I've been told many times, and I know it's true, that if you don't do anything then your muscles will go to waste. I completely get that. But at the same time, I think people forget that I have got ME and that my energy levels are in VERY short supply. And a lot of my muscle weakness is caused by the ME in the first place; pushing myself beyond my limits is only going to make that worse and then I'll never get anywhere! And that's the thing that I've tried to keep explaining but nobody seems to want to hear it.

The one thing I've found really helps me though is talking to other ME sufferers because a lot of them feel the same as I do. And it's nice to be able to support others too, not just be the one being supported all the time. I know this seems a bit of a negative post but there are some real positives that are coming from all this. Some that I'm really hanging on to are those really special friendships with people from AYME and of course my other friends too. I know that all this is going to make me a much stronger person at the end of it and that can only be a good thing! And I just want to make other people aware of what it's like so that for someone in the future, hopefully, peoples' attitudes towards ME might be a bit different. As they say, every cloud has a silver lining!

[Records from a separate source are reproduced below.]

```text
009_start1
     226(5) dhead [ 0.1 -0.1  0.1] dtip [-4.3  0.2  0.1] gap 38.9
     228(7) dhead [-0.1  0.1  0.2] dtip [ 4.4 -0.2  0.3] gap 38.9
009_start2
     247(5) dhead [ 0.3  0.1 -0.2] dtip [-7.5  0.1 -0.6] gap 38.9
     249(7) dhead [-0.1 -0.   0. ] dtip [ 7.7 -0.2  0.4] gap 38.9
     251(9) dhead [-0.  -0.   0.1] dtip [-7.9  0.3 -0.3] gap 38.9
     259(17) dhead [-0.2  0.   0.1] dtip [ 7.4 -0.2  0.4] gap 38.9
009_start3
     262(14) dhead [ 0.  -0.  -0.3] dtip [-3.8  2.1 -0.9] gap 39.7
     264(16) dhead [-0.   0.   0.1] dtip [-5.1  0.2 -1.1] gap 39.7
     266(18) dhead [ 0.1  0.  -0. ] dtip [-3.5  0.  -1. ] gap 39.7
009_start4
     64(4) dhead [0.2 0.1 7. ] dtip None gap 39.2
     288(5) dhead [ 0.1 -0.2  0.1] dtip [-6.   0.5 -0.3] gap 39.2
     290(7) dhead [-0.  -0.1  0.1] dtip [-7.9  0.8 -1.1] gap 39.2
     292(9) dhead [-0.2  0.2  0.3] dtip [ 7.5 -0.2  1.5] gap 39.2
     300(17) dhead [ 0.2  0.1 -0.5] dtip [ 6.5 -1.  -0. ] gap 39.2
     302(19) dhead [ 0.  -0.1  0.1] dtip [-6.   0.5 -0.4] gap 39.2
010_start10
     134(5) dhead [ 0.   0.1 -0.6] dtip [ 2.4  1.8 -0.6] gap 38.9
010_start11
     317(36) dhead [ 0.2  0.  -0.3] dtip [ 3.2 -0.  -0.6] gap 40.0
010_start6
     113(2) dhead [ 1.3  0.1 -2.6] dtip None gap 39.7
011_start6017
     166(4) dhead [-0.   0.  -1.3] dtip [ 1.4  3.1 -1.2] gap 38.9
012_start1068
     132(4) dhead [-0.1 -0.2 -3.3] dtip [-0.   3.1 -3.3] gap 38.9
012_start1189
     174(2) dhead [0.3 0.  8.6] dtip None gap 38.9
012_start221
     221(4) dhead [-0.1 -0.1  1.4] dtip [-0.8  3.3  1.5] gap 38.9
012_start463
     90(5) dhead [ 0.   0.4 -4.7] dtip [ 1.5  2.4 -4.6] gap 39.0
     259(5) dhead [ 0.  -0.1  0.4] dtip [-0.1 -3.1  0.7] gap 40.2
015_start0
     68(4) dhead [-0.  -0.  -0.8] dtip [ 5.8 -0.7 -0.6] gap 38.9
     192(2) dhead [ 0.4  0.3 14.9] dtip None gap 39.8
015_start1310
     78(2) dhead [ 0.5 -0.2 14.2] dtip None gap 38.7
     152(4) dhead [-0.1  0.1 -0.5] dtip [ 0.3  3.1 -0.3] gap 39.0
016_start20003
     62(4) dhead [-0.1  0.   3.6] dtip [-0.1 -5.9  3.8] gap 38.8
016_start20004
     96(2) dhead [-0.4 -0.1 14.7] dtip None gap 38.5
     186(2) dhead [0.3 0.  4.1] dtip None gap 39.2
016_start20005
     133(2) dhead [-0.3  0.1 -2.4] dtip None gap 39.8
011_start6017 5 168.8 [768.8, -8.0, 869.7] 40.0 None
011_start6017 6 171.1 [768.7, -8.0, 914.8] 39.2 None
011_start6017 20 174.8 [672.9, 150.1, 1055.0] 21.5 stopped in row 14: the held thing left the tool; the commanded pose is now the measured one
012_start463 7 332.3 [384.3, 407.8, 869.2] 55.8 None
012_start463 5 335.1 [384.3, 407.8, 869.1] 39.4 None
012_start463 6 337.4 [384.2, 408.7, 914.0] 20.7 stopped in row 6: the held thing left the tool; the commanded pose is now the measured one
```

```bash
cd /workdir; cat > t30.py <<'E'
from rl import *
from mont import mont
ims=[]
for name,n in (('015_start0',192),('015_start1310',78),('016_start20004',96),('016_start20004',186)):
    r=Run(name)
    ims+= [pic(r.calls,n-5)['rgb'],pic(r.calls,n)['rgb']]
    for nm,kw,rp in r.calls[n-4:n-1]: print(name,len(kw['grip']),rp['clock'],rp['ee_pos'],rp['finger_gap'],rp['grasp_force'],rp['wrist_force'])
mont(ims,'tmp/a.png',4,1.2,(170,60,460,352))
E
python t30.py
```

Anyway, now I've got that one off my chest it's time to get excited about Christmas again. I've got a lot of presents to wrap; it's too much for me to do them all myself so Rob's staying tonight to give me a hand (although I'm not sure if he knows that bit yet)! I'm slightly worried though, as I ordered Rob's present ages ago but it still hasn't arrived... as long as it gets here by Christmas, I don't mind! I've been having A LOT of fun on the iPad too. It's brilliant. I think I DEFINITELY know what I'd like for Christmas now!